После разговора с Мельниченко Градусов, преодолевая крутой подъем, сумрачно насупясь, ступал грузно, весь в жаркой испарине. Офицеры негромко переговаривались, шли за ним легко, и, чувствуя это, он испытал вдруг впервые за много лет горькую зависть к молодости и здоровью, чего теперь так недоставало ему, глухую ревность к тому, что он во многом не понимает их, подчиненных ему офицеров.

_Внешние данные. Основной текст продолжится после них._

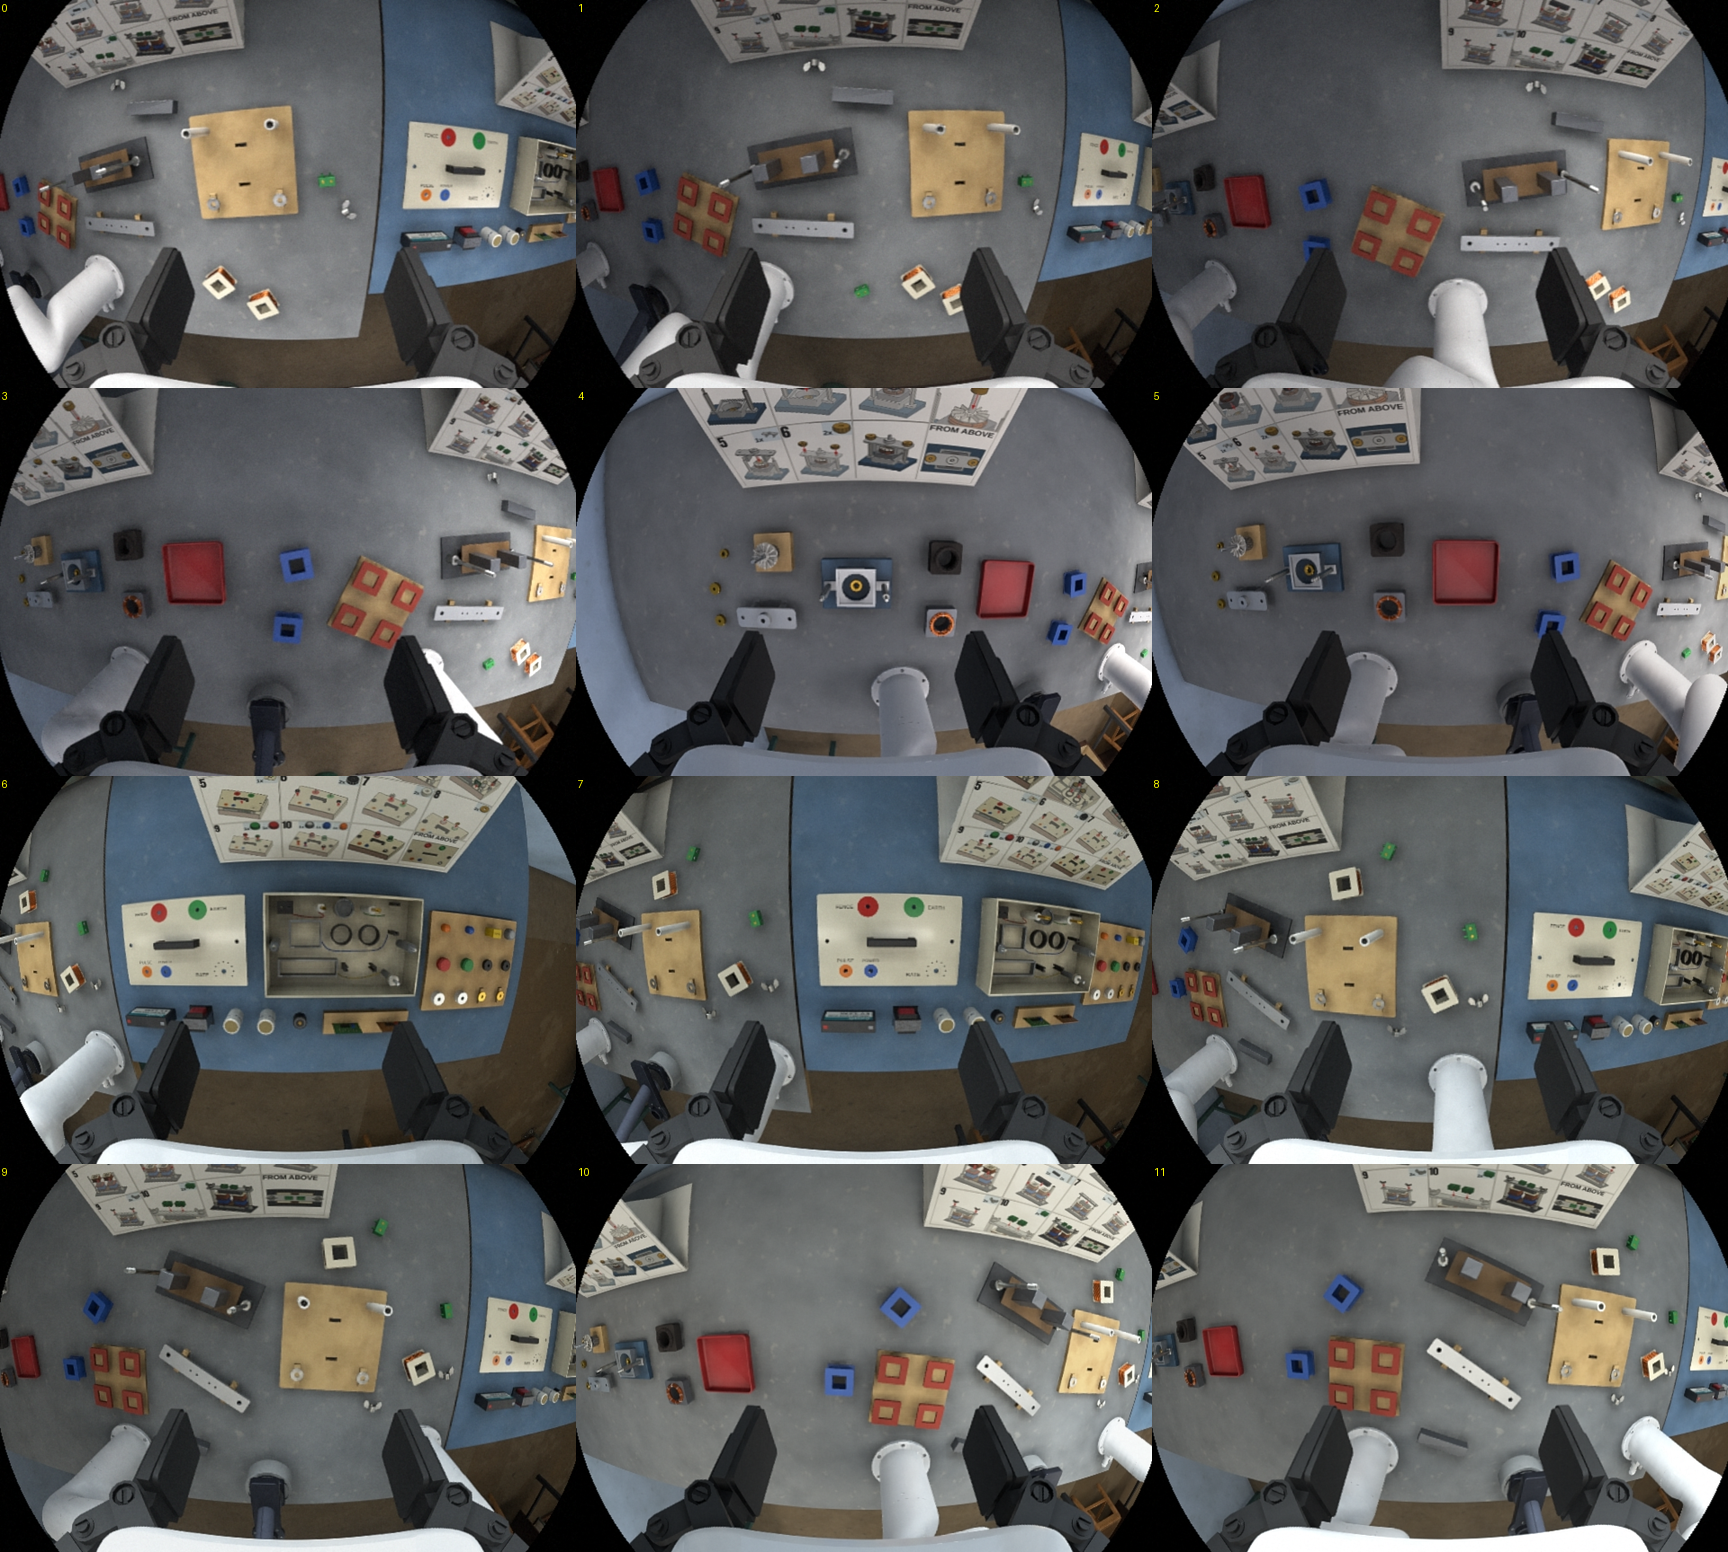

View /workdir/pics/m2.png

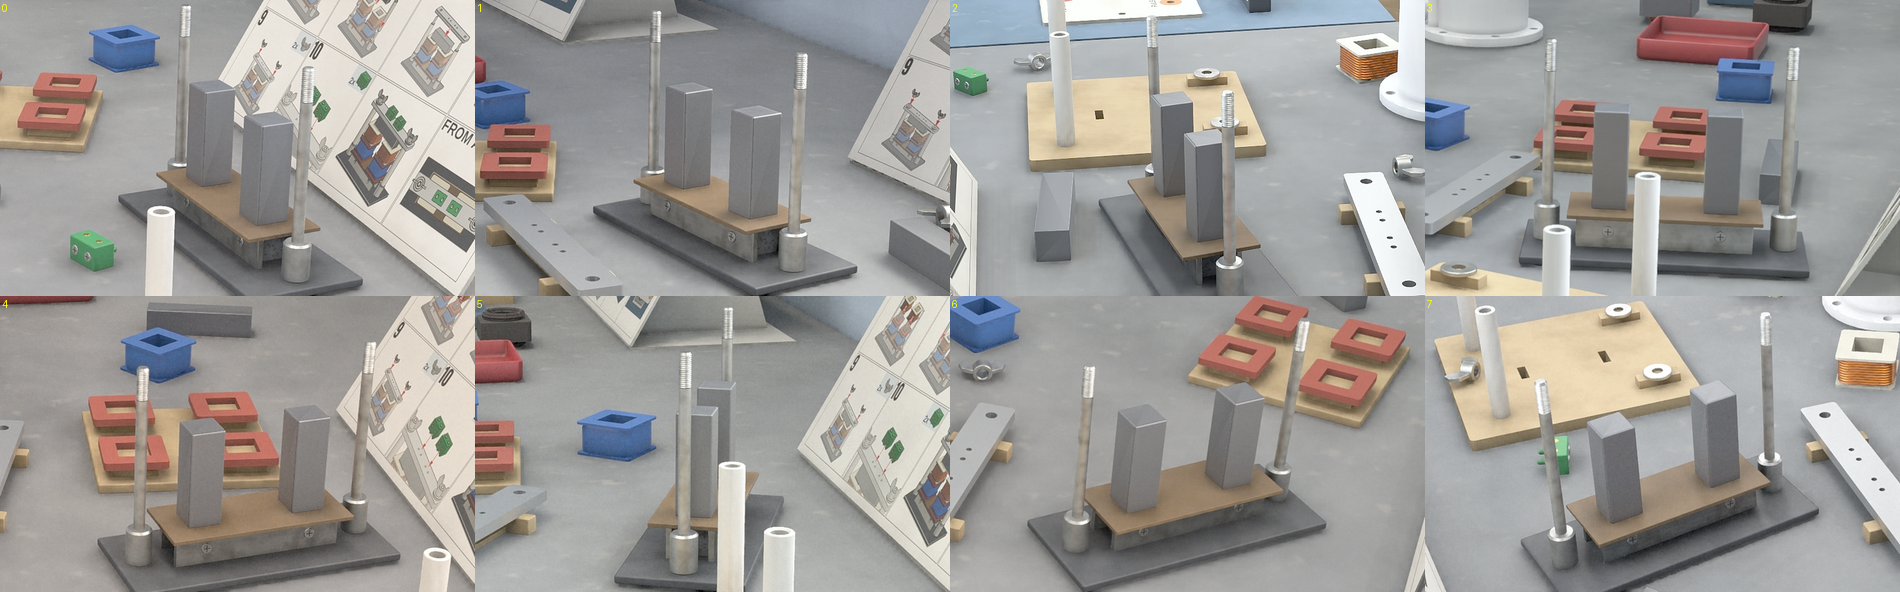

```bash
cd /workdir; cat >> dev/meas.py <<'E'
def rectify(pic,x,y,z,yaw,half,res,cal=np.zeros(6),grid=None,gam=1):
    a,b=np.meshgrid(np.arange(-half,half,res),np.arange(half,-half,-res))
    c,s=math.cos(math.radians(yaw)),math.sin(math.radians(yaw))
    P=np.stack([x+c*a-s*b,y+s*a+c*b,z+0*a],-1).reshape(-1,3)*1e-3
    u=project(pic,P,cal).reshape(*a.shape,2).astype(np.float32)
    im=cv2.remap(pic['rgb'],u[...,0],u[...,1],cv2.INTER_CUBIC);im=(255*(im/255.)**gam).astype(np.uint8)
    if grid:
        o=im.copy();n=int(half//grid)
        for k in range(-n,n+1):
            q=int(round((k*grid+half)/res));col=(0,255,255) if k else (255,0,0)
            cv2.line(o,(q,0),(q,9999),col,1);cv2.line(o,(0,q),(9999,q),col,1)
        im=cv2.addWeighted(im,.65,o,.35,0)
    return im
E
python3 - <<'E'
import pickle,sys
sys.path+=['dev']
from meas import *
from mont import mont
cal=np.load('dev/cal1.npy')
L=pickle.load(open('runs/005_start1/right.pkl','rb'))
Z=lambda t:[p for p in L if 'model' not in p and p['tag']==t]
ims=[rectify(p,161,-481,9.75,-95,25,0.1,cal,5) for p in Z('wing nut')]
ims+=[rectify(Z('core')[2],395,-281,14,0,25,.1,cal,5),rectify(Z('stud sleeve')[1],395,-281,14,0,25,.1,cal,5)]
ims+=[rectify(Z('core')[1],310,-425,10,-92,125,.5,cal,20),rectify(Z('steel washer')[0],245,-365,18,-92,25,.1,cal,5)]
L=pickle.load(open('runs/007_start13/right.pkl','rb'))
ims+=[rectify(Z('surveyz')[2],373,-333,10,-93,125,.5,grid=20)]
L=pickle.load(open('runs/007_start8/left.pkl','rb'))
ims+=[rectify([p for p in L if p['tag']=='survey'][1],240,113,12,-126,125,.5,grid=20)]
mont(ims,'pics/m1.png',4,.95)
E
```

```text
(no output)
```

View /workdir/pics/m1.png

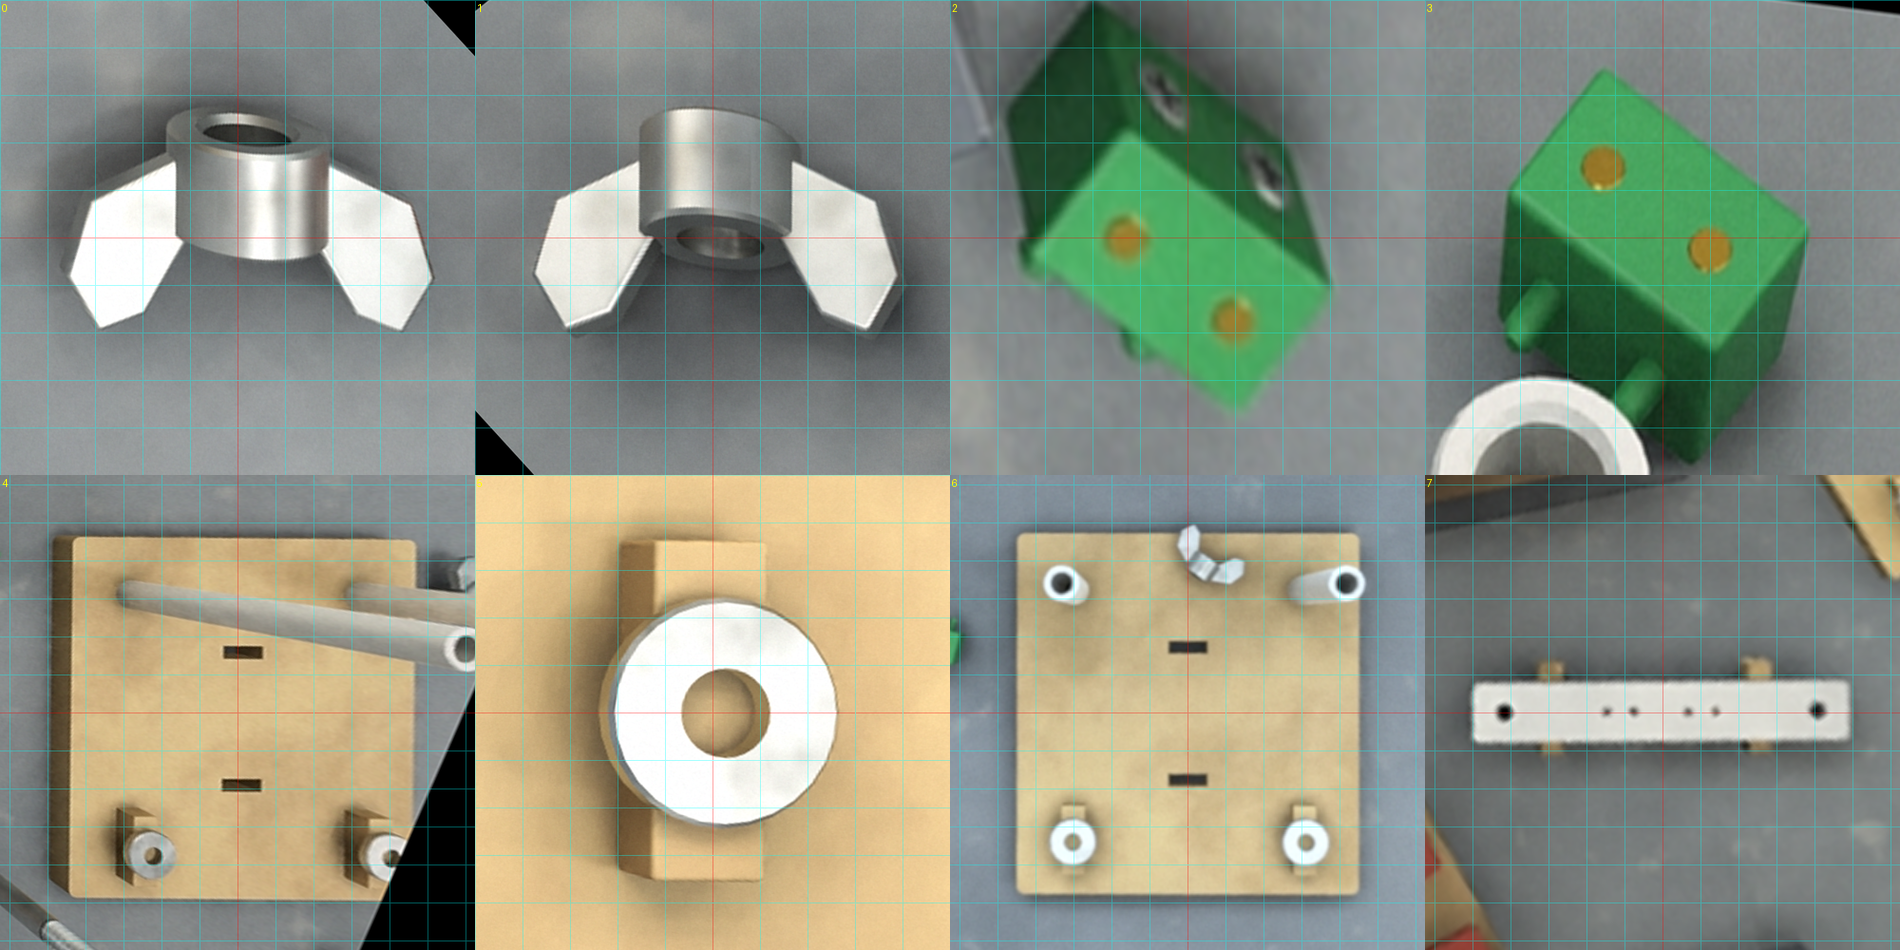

Отдуваясь, он прижал руку к неровно бьющемуся сердцу и подумал, что ведь жить осталось не так долго. И на какую-то минуту страстно захотелось общего понимания и согласия, тихой умиротворенности, любви к себе в его дивизионе. Это было желание старого, усталого человека, и жесткое выражение его лица немного смягчилось, как смягчалось обычно, когда каждый вечер он переступал порог своего тихого дома, входил в обжитой уют и видел жену Дарью Георгиевну и взрослую дочь Лидию, ожидавших его за столом к ужину.
«Старею, сентиментальничаю», — подумал Градусов и раздраженно оглянулся на офицеров.
А над головой шелестели снаряды, с раскатистым громом рвались где-то за холмом, затем впереди, из-за кустов, явственно долетели команды — и вновь сверлящий шелест возник, прошел над головой, плотный грохот разрывов толкнул воздух.
«Что это? — подумал Градусов. — Почему тут наблюдательный пункт?»
Солнце палило, он шумно дышал, шагая через кусты, сквозь жидкую тень — здесь не стало прохладнее; кровь стучала в затылке, жилы на висках вздулись, из-под фуражки сбегали капли пота.
Кусты кончились. Впереди на открывшемся косогоре, в траве, возле телефона, сидел на корточках Степанов, выкрикивая в трубку угломер и прицел; метрах в восьмидесяти выше, неподалеку от вершины холма, стоял в рост Беленевский и во всю силу голоса передавал оттуда команды:
— Угломер двадцать два — сорок! Прицел восемьдесят! Два снаряда! Огонь!
— Выстрел! Выстрел! — докладывал Степанов.
Распоров железным свистом воздух, снаряды разорвались за холмом, дважды упруго тряхнуло землю. Затрудненно дыша, Градусов подошел к Степанову, мгновенно вскочившему, с непониманием выговорил:
— Это что тут такое?
— Товарищ майор…
— Где ваш наблюдательный пункт? перебил Градусов. — Где курсант Дмитриев?
— Товарищ майор… у нас не хватило связи. Команды передаются с наблюдательного пункта на расстоянии. Дмитриев на высоте.
— На расстоянии? Товарищи офицеры! Попрошу ко мне!